If you’re looking for a job at a day care center, you likely know there are plenty of options out there. Some centers adhere to a particular child development philosophy. Some are larger institutions, while others are focused on small-scale in-home care. There’s a different type of day care for every type of child — and every type of child care worker, too.

So how do you figure out what center is best for you? A lot depends on your own personality and work style. But there are also a few common red flags, such as high employee turnover rate. They key is asking the right questions before you take on a job.

“When you’re coming in to interview, you’ll get a feel for the center… you’ll know if you have a good feeling as you walk through,” says Angela Wolfe, owner of Children’s Lighthouse of Little Elm, Texas, who’s now in the process of opening a second location. “Also, ask a lot of questions.”

If you’re passionate about early childhood education, you want to find a place that feels right — that makes you proud to work there, that challenges you (in a good way), respects you and helps you grow as a caregiver and teacher. Here’s what you should be on the outlookout for and ask about to ensure you achieve that in a new job.

Assess the facility

As you check out the day care and its grounds, you’ll get a feel for the place, how it’s run and what type of environment it provides kids — and its employees.

“Every center is different and will have different things to offer employees, so think about what you feel would be a good fit for you personally," says Sabrina Walters, director of U-GRO Learning Centres in York, Pennsylvania. “For example, a smaller family owned center versus a larger corporate center. You can also search inspection records on some state’s websites to find out which centers near you fair better during regulatory inspections, which may be an indicator of higher quality.”

Also ask yourself:

  • How large are the classrooms and how much natural light shines in the rooms?

  • What equipment and supplies are available for activities and play?

  • How many children are in each room, and how many teachers are with them?

  • Do employees seem cool and calm or harried and frazzled?

  • Do I feel cool and calm here or harried and frazzled?

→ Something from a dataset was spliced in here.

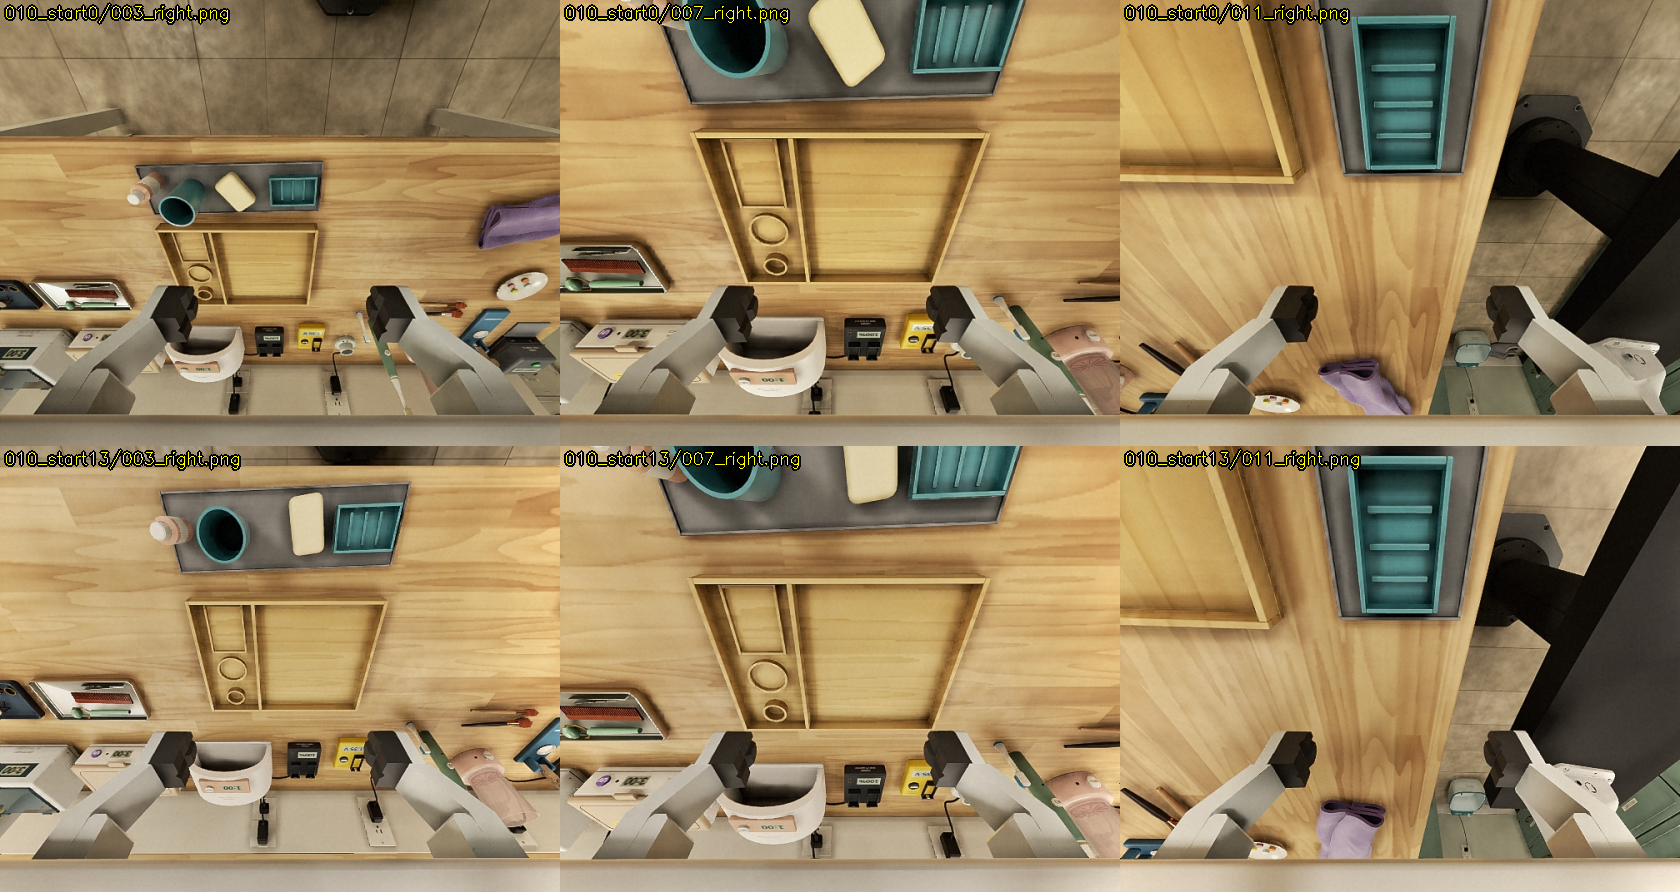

  • Has time and care been taken to make sure the place is cheerfully decorated and aesthetically pleasing for children?

  • Do surfaces appear clean and tidy?

  • How organized are the supplies and toys?

  • Do children seem generally happy and comfortable here? Of course, there will be criers, but what’s the overall body language of the kids?

  • What tone of voice are teachers using when talking to the kids? Are they getting down at kids’ eye level to talk with them?

Understand company rules

You’ll also want to know what would be expected of you, as an employee. A few things you might want to ask the director during your interview:

  • What should employees wear on the job?

  • What are the sick day and personal day policies?

  • Do you have a company handbook that I can read over?

  • Will I need to go through training and/or continuing education while working here?

  • Do you help employees earn a Child Development Associate (CDA) credential  and/or help pay for education that could help me advance my career in early childhood education?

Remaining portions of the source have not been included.